But the best parts of the book deal with science. Science narrowly defined cannot speak to values and morals and systems of thought, but scientists like Dawkins do speak this way while denying that they do. She carefully and effectively quotes them, heaping the most scorn on the "selfish gene."

She defends science that is defined broadly and admits its metaphysical underpinnings. She is not a Christian, though raised in a Christian family, but she thinks religion is a part of human nature. She cares deeply about animals and the environment. She writes that Darwin himself avoided the dangers of his followers and had a better view of science than some who invoke his name. She demolishes Spencer and his ilk. Her feud with Dawkins is decades long and her attacks so vigorous she once had to apologize to him. For my part I find her criticisms of science making religious statements intriguing and her rejection of some scientists' denials that they have metaphysical presuppositions utterly convincing. Scientists who hold this view have a mountain of disconnected "facts" and nothing more.

A Way of Life by Sir William Osler

This is a collection of essays by Osler, considered by many to be the finest physician ever. He was a lover of books and a student of the classics. His lectures are brimming with erudition.

He has wonderful quotes from the sages of old and adds his own, such as "It is astonishing with how little reading a doctor can practise medicine, but it is not astonishing how badly he may do it."

Or, "But when one considers the unending making of books, who doesn't sigh for the happy days of that thrice happy Sir William Browne, whose pocket library sufficed for his life's needs, drawing from a Greek testament his divinity, from the aphorisms of Hippocrates his medicine, and from an Elzivir Horace his good sense and vivacity."

His favorite book of thousands was Religio Medici by Sir Thomas Browne, about which and whom he was a world authority. Anatomy of Melancholy by Robert Burton was another favorite. The essay on Servetus is very interesting, and unsettling as our revered Calvin sentenced him to death.

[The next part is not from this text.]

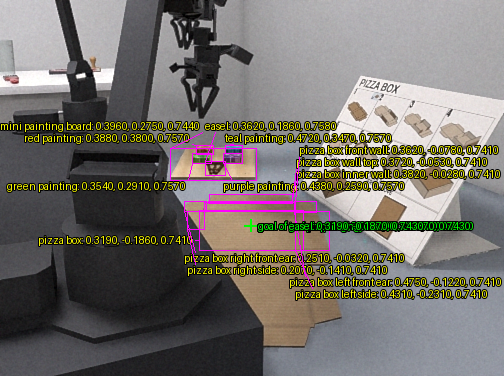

The essay A Way of Life is revealing and instructive and evokes a past era of medicine and family life but has much to commend it, particularly living in the present moment, not the past or future.

A brief essay on the bookworm (insect) is a propos and clever.

The Equation that Couldn't be Solved by Mario Livio

This book is about symmetry, a concept purported to be as basic as anything in mathematics and perhaps in physics and biology as well. This concept is approached and understood through the mathematical concept of groups. What might be dry and convoluted is made compelling and arresting by the story of the centuries of search for the solution of higher-order polynomial equations finally solved by using symmetry. The discovery of groups is described in the bizarre life and tragic death of Galois. Except for a diversion into musical symmetry and quantum mechanics and string theory, which rarely interest me, the book is delightful and even surprising. Livio has a gift for explanations that don't seem simplistic though I am sure he is having to restrain himself throughout the book not to launch into an aria of equations. To make group theory interesting is no small achievement. A book I might like to own.

Six Degrees by Duncan J. Watts

This is an interesting, accessible discussion of networks (graphs). I had started Watts's Small Worlds and found it much too hard, and thankfully happened on Six Degrees, which covers many of the same ideas in a clear engaging way. This is a connected age, he says, and we need a science of networks. He covers random networks, small-world networks, scale free networks. He discusses small world searches, epidemics, computer viruses, social cascades.

The book is about the meeting of the theoretical and the practical. It is about a mathematics rooted in relationships, which as such is interesting, essential, and intractable.

The Question of God by Dr. Armand M. Nicholi, Jr.

Nicholi teaches a course at Harvard Medical School about Freud and Lewis. This book is an outgrowth of years of presenting this course.

Though approaching the great questions of life from opposite directions, these two great men show interesting similarities.

We found the parts about Freud even more interesting since we knew less about him and though we agreed more with Lewis's views found Freud a surprisingly sympathetic figure.

Though Freud espoused sexual liberty, he himself lived a very conventional monogamous life. Freud suffered prejudice and racism. He lost many of his loved ones, including children, and he had a painful mouth cancer that tormented him for years, eventually causing his terminal illness. He died from physician-assisted suicide.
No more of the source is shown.